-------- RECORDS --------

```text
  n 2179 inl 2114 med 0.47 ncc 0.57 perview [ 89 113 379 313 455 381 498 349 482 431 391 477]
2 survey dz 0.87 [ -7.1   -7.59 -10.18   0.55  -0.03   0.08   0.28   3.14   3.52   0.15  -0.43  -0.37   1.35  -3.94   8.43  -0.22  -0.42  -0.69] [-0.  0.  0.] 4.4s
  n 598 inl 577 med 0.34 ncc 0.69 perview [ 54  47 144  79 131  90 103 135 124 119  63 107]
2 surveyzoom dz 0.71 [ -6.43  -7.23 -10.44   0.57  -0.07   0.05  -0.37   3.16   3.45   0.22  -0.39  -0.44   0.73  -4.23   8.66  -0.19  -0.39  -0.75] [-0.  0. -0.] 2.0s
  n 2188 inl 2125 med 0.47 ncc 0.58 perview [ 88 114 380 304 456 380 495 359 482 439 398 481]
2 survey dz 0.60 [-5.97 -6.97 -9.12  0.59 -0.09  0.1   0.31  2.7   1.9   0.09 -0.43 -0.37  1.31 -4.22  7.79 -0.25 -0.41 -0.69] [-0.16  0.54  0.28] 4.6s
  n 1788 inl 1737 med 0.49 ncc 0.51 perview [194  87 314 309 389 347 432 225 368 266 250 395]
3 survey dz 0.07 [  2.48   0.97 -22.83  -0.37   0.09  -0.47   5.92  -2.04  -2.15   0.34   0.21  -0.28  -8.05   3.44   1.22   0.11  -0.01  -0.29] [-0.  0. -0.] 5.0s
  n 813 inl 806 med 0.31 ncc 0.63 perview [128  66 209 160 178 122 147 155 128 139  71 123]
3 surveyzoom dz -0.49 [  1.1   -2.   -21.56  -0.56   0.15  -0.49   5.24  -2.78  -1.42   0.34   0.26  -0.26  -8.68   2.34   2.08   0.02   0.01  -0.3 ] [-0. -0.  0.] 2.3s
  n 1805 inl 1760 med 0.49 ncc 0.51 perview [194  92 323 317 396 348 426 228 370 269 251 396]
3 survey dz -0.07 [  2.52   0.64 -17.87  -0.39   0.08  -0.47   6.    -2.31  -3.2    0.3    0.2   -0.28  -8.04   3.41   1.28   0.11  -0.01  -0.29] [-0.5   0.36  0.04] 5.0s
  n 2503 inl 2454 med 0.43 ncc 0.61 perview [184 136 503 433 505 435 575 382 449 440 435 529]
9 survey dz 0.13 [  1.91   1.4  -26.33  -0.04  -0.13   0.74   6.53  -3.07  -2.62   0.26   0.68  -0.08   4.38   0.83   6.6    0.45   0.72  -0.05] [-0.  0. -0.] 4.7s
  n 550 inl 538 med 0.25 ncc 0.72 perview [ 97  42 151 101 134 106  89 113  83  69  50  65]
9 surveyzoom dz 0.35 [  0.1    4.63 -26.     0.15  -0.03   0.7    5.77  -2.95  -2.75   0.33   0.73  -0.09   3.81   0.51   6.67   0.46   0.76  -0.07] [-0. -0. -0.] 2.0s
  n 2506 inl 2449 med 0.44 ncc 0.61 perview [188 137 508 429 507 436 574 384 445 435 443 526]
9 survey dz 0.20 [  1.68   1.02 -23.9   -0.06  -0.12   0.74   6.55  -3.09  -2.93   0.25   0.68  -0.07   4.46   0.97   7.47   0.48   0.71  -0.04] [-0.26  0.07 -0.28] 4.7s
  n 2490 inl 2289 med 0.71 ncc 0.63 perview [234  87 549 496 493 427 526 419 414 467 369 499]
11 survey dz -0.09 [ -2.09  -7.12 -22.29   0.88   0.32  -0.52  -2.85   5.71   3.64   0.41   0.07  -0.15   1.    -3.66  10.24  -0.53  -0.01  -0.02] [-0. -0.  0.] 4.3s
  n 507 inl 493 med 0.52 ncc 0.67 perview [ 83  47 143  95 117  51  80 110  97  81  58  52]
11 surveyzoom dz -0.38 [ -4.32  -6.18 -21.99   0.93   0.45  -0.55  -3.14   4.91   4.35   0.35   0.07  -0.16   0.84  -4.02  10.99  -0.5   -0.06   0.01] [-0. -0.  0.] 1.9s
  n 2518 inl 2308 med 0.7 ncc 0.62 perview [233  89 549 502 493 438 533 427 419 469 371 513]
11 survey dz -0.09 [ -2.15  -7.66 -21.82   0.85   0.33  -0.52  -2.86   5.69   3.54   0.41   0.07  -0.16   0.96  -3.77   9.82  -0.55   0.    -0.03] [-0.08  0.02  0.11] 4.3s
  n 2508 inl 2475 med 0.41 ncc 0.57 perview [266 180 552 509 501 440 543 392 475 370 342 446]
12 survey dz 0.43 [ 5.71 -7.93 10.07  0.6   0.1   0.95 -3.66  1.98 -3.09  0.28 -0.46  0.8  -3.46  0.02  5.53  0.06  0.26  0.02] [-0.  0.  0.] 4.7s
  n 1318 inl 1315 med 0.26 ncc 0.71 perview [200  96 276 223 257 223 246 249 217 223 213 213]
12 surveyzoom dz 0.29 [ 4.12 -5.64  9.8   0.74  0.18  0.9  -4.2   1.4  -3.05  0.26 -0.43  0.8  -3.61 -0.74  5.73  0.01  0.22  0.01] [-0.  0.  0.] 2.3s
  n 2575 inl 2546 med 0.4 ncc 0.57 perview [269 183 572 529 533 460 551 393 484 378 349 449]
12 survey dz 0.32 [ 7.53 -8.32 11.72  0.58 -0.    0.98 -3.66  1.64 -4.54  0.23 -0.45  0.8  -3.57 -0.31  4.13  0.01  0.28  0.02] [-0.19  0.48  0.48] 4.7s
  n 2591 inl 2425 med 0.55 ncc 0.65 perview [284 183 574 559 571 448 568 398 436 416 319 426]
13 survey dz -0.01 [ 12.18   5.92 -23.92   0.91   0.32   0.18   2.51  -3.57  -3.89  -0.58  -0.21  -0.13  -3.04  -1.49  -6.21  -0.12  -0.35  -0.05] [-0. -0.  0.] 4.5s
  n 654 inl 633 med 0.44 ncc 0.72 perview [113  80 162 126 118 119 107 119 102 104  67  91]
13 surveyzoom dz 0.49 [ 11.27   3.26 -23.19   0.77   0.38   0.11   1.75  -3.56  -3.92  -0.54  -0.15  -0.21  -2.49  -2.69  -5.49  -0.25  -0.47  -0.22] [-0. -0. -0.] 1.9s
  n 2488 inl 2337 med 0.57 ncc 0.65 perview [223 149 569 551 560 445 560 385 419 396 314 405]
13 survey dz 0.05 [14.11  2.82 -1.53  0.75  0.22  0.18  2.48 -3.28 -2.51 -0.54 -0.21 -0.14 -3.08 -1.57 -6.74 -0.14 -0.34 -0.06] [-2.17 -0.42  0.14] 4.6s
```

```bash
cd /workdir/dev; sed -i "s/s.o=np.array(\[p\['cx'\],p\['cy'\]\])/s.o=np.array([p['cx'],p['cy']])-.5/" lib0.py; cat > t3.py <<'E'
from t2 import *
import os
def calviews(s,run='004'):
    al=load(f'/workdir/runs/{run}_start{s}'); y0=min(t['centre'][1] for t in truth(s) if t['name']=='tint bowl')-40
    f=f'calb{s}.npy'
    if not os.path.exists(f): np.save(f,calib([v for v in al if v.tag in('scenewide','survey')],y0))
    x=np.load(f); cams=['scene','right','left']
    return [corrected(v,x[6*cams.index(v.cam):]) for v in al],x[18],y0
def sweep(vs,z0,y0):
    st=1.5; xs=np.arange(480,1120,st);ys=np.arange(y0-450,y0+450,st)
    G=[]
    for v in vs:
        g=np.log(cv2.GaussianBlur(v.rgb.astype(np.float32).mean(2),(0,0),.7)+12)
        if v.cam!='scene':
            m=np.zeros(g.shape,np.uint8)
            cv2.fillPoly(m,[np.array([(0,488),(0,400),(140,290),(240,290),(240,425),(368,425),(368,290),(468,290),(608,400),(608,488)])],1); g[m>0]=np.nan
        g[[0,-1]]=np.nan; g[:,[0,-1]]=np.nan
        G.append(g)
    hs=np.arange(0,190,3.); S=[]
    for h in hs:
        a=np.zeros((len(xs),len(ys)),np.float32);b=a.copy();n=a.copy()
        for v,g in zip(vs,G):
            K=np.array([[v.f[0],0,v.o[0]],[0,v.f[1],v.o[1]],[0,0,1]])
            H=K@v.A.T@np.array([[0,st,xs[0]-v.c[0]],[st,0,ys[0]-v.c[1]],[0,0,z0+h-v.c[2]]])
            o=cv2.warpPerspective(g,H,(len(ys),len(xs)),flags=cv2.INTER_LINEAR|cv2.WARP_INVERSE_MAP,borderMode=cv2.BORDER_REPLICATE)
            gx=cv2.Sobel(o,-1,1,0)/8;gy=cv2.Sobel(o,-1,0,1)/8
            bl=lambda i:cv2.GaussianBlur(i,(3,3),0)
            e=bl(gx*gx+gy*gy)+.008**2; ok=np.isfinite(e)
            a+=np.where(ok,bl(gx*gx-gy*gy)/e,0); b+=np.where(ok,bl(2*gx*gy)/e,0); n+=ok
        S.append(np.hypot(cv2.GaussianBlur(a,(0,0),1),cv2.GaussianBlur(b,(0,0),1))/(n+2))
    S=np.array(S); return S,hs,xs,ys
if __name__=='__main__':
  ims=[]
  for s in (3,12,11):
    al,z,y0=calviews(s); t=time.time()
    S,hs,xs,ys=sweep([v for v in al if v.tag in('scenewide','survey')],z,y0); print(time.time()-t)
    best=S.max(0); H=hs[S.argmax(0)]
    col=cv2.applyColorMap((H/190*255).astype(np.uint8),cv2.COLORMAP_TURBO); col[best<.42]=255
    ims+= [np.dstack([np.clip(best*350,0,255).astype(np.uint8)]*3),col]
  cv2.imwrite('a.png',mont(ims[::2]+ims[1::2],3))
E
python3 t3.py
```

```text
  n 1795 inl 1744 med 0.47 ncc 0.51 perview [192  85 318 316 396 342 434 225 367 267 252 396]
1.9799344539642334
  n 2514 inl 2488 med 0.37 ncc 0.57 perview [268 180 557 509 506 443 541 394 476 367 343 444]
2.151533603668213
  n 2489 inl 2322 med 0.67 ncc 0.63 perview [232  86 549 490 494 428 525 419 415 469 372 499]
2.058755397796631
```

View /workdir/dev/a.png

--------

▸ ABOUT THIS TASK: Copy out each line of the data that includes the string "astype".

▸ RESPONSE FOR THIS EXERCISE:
        g=np.log(cv2.GaussianBlur(v.rgb.astype(np.float32).mean(2),(0,0),.7)+12)
    col=cv2.applyColorMap((H/190*255).astype(np.uint8),cv2.COLORMAP_TURBO); col[best<.42]=255
    ims+= [np.dstack([np.clip(best*350,0,255).astype(np.uint8)]*3),col]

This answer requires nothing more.